In 1880, the orphanage was closed and she became one of the seven founding members of the Institute of the Missionary Sisters of the Sacred Heart of Jesus. She was sent to New York as a missionary, arriving on March 31, 1889, and obtained the permission of Archbishop Michael Corrigan to found an orphanage, the first of more than sixty institutions she founded in New York, Chicago, Seattle, and New Orleans, and in countries throughout South America and Europe.
She was naturalized an American citizen in 1909.
Mother Cabrini died of complications from malaria at Columbus Hospital in Chicago.
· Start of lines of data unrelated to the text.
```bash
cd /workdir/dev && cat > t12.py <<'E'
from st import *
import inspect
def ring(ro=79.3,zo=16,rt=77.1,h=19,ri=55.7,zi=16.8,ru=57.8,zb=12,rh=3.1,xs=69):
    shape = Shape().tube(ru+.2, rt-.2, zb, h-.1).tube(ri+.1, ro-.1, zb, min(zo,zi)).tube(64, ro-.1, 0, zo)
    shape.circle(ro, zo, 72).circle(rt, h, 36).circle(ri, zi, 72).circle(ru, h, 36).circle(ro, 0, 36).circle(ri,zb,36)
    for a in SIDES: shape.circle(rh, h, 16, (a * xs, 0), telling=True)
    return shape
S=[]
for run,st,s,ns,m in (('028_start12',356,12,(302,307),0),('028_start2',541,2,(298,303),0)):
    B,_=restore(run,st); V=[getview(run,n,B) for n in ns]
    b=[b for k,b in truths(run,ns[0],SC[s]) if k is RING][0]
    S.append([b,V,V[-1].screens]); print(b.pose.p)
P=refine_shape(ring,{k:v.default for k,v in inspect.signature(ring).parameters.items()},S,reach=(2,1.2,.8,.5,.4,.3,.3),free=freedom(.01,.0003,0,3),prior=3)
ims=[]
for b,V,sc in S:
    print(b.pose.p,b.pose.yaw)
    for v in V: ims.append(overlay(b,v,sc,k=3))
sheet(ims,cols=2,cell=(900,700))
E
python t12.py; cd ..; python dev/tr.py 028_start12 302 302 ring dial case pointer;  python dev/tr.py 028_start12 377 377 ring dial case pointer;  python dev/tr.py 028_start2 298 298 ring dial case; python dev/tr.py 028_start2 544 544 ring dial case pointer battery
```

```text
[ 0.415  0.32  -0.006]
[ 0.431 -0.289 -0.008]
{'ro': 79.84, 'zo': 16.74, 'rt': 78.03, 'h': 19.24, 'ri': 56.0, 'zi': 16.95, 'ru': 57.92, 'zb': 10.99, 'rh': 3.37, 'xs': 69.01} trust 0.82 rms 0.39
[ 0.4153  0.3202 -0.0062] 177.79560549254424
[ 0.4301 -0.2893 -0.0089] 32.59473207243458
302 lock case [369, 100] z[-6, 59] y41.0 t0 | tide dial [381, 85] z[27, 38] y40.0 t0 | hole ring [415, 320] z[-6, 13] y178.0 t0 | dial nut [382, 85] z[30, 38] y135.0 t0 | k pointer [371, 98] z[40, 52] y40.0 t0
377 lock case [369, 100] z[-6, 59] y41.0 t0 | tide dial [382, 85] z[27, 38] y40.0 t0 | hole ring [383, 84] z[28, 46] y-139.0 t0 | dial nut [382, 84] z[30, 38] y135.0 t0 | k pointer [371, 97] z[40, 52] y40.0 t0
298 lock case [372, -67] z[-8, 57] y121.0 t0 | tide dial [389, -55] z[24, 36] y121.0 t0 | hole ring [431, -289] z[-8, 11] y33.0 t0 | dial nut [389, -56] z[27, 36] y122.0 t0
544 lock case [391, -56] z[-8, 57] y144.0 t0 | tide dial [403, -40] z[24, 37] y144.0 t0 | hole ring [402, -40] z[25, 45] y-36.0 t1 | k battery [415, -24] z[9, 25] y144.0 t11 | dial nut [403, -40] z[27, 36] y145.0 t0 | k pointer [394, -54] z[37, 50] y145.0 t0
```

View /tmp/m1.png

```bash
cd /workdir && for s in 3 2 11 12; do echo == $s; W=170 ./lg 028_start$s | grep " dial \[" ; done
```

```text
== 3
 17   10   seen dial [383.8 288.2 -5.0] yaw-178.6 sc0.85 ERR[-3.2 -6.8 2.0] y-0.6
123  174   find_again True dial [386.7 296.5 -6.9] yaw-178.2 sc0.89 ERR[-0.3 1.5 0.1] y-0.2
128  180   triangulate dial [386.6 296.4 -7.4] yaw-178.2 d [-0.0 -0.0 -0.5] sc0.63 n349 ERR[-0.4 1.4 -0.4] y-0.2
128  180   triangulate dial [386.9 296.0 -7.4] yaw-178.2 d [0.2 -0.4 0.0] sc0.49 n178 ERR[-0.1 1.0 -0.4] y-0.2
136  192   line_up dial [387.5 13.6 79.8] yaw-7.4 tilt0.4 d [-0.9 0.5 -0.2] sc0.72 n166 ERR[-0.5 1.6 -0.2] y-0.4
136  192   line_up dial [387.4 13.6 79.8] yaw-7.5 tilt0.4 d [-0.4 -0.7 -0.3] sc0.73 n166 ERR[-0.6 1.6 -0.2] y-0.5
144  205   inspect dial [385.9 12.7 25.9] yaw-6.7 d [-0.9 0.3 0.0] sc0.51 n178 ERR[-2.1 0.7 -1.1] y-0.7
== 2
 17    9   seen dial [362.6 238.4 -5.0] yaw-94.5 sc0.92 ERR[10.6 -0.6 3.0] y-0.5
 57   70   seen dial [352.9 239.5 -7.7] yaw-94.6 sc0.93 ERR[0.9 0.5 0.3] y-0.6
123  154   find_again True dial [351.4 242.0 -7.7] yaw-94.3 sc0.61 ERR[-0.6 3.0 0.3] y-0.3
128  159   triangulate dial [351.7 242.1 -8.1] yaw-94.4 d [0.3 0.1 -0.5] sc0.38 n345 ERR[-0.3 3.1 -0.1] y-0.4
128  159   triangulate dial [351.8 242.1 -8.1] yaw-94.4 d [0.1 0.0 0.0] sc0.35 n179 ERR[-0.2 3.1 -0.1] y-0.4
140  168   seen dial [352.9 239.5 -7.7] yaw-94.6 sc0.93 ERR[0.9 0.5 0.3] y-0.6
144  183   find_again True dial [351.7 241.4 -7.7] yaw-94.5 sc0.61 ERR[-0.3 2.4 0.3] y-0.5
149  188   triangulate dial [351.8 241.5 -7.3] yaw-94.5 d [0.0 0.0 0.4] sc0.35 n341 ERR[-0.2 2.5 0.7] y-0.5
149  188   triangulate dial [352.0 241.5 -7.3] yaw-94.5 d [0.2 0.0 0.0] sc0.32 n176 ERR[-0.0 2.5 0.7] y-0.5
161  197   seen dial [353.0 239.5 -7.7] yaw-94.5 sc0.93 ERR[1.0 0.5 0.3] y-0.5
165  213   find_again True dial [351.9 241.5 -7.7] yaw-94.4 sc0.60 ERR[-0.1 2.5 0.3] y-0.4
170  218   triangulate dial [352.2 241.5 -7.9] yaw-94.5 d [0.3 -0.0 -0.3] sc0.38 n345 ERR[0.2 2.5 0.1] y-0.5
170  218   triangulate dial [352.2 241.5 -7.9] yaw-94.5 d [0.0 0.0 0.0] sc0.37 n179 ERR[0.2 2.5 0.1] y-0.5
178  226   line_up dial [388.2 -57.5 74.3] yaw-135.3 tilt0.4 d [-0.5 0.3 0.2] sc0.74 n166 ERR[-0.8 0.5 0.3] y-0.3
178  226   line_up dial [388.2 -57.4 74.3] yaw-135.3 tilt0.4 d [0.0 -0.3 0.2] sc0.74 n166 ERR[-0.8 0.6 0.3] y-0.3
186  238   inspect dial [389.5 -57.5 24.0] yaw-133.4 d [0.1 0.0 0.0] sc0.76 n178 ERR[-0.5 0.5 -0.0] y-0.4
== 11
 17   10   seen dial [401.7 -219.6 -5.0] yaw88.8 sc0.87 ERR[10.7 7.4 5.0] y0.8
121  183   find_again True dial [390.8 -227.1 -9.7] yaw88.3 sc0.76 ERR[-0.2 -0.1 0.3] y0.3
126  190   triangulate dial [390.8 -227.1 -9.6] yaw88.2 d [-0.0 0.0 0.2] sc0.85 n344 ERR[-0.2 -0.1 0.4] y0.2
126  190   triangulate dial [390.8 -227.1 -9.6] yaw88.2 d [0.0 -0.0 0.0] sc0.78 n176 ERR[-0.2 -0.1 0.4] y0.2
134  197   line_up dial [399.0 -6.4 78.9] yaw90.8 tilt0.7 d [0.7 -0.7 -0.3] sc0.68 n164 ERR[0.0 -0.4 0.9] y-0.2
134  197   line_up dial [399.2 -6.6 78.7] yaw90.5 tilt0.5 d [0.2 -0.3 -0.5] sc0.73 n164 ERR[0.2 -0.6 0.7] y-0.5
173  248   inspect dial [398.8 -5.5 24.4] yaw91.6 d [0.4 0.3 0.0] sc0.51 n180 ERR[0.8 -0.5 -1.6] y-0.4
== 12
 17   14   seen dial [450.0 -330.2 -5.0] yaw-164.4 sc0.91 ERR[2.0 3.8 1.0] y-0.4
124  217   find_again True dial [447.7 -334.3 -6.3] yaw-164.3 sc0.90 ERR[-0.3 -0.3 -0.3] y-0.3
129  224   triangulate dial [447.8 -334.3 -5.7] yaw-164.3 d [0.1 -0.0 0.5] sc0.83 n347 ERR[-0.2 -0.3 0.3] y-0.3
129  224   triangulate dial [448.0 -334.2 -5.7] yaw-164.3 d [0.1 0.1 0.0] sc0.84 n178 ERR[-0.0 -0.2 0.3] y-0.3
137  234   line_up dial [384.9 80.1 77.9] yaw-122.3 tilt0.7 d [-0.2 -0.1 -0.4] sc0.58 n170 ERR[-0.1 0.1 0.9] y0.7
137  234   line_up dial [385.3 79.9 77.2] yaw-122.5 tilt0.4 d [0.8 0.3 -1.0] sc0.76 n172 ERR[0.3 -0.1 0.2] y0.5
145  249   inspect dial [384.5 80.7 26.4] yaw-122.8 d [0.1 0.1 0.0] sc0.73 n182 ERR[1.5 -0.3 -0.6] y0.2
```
Her remains are enshrined in Mother Cabrini High School at 701 Fort Washington Avenue in Manhattan, New York.
She was beatified on November 13, 1938 and canonized on July 7, 1946 by Pope Pius XII. St. Frances Xavier Cabrini is the patron saint of immigrants. Her beatification miracle involved the restoration of sight to a child who had been blinded by excess silver nitrate in the eyes. Her canonization miracle involved the healing of a terminally ill nun.